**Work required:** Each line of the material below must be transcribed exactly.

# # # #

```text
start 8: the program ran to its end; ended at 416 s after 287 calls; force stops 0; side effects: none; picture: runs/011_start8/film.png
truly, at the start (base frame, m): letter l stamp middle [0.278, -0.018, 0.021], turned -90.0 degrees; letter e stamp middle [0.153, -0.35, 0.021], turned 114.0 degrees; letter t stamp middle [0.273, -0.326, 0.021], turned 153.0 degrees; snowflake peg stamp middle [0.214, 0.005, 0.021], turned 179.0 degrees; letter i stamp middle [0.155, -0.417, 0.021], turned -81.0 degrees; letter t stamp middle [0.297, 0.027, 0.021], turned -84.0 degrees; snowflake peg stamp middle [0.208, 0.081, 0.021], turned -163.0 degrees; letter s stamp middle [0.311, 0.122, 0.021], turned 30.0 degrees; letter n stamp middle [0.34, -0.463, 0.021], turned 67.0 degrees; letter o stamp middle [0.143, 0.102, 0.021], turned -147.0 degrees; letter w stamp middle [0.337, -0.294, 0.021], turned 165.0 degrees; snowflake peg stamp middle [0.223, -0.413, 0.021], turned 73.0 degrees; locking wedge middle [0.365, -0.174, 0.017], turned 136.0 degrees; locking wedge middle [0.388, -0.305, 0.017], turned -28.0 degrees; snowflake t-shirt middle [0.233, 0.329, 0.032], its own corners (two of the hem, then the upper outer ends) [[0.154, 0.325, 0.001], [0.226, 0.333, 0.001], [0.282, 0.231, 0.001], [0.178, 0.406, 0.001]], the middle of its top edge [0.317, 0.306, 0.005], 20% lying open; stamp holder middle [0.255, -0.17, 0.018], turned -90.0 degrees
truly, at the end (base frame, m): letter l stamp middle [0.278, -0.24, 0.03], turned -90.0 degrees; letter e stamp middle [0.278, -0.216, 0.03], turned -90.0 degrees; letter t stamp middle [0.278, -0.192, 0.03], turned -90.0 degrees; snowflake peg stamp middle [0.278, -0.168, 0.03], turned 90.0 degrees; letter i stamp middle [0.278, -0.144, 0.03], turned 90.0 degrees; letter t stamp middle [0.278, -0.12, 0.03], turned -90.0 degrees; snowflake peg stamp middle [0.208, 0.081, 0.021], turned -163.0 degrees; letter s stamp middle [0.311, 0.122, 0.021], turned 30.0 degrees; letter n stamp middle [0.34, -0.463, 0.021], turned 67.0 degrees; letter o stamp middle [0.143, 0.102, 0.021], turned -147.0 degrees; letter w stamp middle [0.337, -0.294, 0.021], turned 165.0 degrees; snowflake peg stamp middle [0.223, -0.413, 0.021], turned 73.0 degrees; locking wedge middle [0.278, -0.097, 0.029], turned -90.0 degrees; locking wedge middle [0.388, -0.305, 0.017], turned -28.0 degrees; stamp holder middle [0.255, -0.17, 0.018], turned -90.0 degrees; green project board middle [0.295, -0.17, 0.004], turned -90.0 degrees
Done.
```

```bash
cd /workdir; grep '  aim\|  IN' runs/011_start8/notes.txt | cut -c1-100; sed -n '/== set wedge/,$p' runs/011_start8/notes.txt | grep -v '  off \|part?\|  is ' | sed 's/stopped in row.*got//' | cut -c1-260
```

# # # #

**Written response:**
```text
start 8: the program ran to its end; ended at 416 s after 287 calls; force stops 0; side effects: none; picture: runs/011_start8/film.png
truly, at the start (base frame, m): letter l stamp middle [0.278, -0.018, 0.021], turned -90.0 degrees; letter e stamp middle [0.153, -0.35, 0.021], turned 114.0 degrees; letter t stamp middle [0.273, -0.326, 0.021], turned 153.0 degrees; snowflake peg stamp middle [0.214, 0.005, 0.021], turned 179.0 degrees; letter i stamp middle [0.155, -0.417, 0.021], turned -81.0 degrees; letter t stamp middle [0.297, 0.027, 0.021], turned -84.0 degrees; snowflake peg stamp middle [0.208, 0.081, 0.021], turned -163.0 degrees; letter s stamp middle [0.311, 0.122, 0.021], turned 30.0 degrees; letter n stamp middle [0.34, -0.463, 0.021], turned 67.0 degrees; letter o stamp middle [0.143, 0.102, 0.021], turned -147.0 degrees; letter w stamp middle [0.337, -0.294, 0.021], turned 165.0 degrees; snowflake peg stamp middle [0.223, -0.413, 0.021], turned 73.0 degrees; locking wedge middle [0.365, -0.174, 0.017], turned 136.0 degrees; locking wedge middle [0.388, -0.305, 0.017], turned -28.0 degrees; snowflake t-shirt middle [0.233, 0.329, 0.032], its own corners (two of the hem, then the upper outer ends) [[0.154, 0.325, 0.001], [0.226, 0.333, 0.001], [0.282, 0.231, 0.001], [0.178, 0.406, 0.001]], the middle of its top edge [0.317, 0.306, 0.005], 20% lying open; stamp holder middle [0.255, -0.17, 0.018], turned -90.0 degrees
truly, at the end (base frame, m): letter l stamp middle [0.278, -0.24, 0.03], turned -90.0 degrees; letter e stamp middle [0.278, -0.216, 0.03], turned -90.0 degrees; letter t stamp middle [0.278, -0.192, 0.03], turned -90.0 degrees; snowflake peg stamp middle [0.278, -0.168, 0.03], turned 90.0 degrees; letter i stamp middle [0.278, -0.144, 0.03], turned 90.0 degrees; letter t stamp middle [0.278, -0.12, 0.03], turned -90.0 degrees; snowflake peg stamp middle [0.208, 0.081, 0.021], turned -163.0 degrees; letter s stamp middle [0.311, 0.122, 0.021], turned 30.0 degrees; letter n stamp middle [0.34, -0.463, 0.021], turned 67.0 degrees; letter o stamp middle [0.143, 0.102, 0.021], turned -147.0 degrees; letter w stamp middle [0.337, -0.294, 0.021], turned 165.0 degrees; snowflake peg stamp middle [0.223, -0.413, 0.021], turned 73.0 degrees; locking wedge middle [0.278, -0.097, 0.029], turned -90.0 degrees; locking wedge middle [0.388, -0.305, 0.017], turned -28.0 degrees; stamp holder middle [0.255, -0.17, 0.018], turned -90.0 degrees; green project board middle [0.295, -0.17, 0.004], turned -90.0 degrees
Done.
```

```bash
cd /workdir; grep '  aim\|  IN' runs/011_start8/notes.txt | cut -c1-100; sed -n '/== set wedge/,$p' runs/011_start8/notes.txt | grep -v '  off \|part?\|  is ' | sed 's/stopped in row.*got//' | cut -c1-260
```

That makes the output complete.